Он заворожённо смотрел, как Лилия освобождает своё маленькое гибкое тело от майки с шортами, раздевает детей и, не снимая очков, идёт к реке. Вот она, худая, тонкая, с двумя полосками-бикини, поёживаясь, входит в воду, медленно в ней движется, словно бы не обращая внимания на своих плывущих рядом ребят. Потом возвращается – без них, но зорко косит в их сторону, готовая сорваться к ним по первому крику, похожая на гимнастку, завершившую свою разминку.

Второй раз тишина под соснами возникла с появлением Лёника. Он был заметно выпившим, в бейсболке, надвинутой на глаза, в потёртых джинсах и мятой безрукавке, шёл опасными зигзагами меж группами сидевших, глядя прямо перед собой. Он подошёл почти вплотную к стоявшей ровным столбиком Лиле, с минуту молча всматривался в неё (а она смотрела мимо него на реку) и, ничего не сказав, пошёл обратно.
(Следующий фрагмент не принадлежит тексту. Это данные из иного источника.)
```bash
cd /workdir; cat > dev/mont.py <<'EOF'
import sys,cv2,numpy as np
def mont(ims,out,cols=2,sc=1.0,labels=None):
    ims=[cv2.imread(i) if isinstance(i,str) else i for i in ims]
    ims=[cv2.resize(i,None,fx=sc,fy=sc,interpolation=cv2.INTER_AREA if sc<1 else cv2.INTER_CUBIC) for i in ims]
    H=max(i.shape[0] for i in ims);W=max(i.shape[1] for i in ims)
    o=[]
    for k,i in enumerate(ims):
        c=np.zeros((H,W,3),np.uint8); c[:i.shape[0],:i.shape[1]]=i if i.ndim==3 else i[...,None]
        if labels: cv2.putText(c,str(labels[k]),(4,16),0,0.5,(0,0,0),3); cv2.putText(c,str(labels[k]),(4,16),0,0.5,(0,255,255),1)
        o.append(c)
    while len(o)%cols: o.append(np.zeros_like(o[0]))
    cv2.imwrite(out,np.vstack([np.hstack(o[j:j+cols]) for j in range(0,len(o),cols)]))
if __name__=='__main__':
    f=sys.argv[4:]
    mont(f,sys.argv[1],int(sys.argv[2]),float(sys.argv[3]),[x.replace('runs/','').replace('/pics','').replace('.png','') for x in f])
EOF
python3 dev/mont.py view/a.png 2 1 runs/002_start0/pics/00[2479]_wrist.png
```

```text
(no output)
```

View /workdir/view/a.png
Третьего раза не ждали, но он случился. Изумление под соснами было таким, что не все поняли, что именно произошло. Появилась женщина. Её не сразу узнали. В белой короткой юбочке, в полупрозрачной блузке, в разноцветной жилетке со стразами, сверкавшими, как настоящие бриллианты. Взбитая причёска. Лёгкий макияж. Взгляд отчаянно-дерзкий, словно бы говорящий: «Если нас завести, мы тоже всё можем! И думайте, что хотите, мне лично наплевать!»

Это была жена Семёна Жуйкова, доярка Рая, решившая доказать цаце в очках , что деревенские умеют одеваться и держать себя не хуже городских, и совсем не важно, что эти наряды принадлежат не ей, а её дочери. Рая прошла, никого не задев, небрежно кивнула Лиле вместо приветствия и легко, как припорхнувшая бабочка, присела рядом с мужем. И всё это молча, не глядя на него, отлично понимая, что на какое-то время лишила его дара речи.

Семён в самом деле был будто парализован и, наверное, поэтому через несколько минут безропотно поднялся, пошёл вслед за женой прочь из соснового леса, от шумного пляжа и загадочной Лилии, которая так и стояла столбиком, словно её изваяли из мрамора, не способного реагировать на суету инородных существ.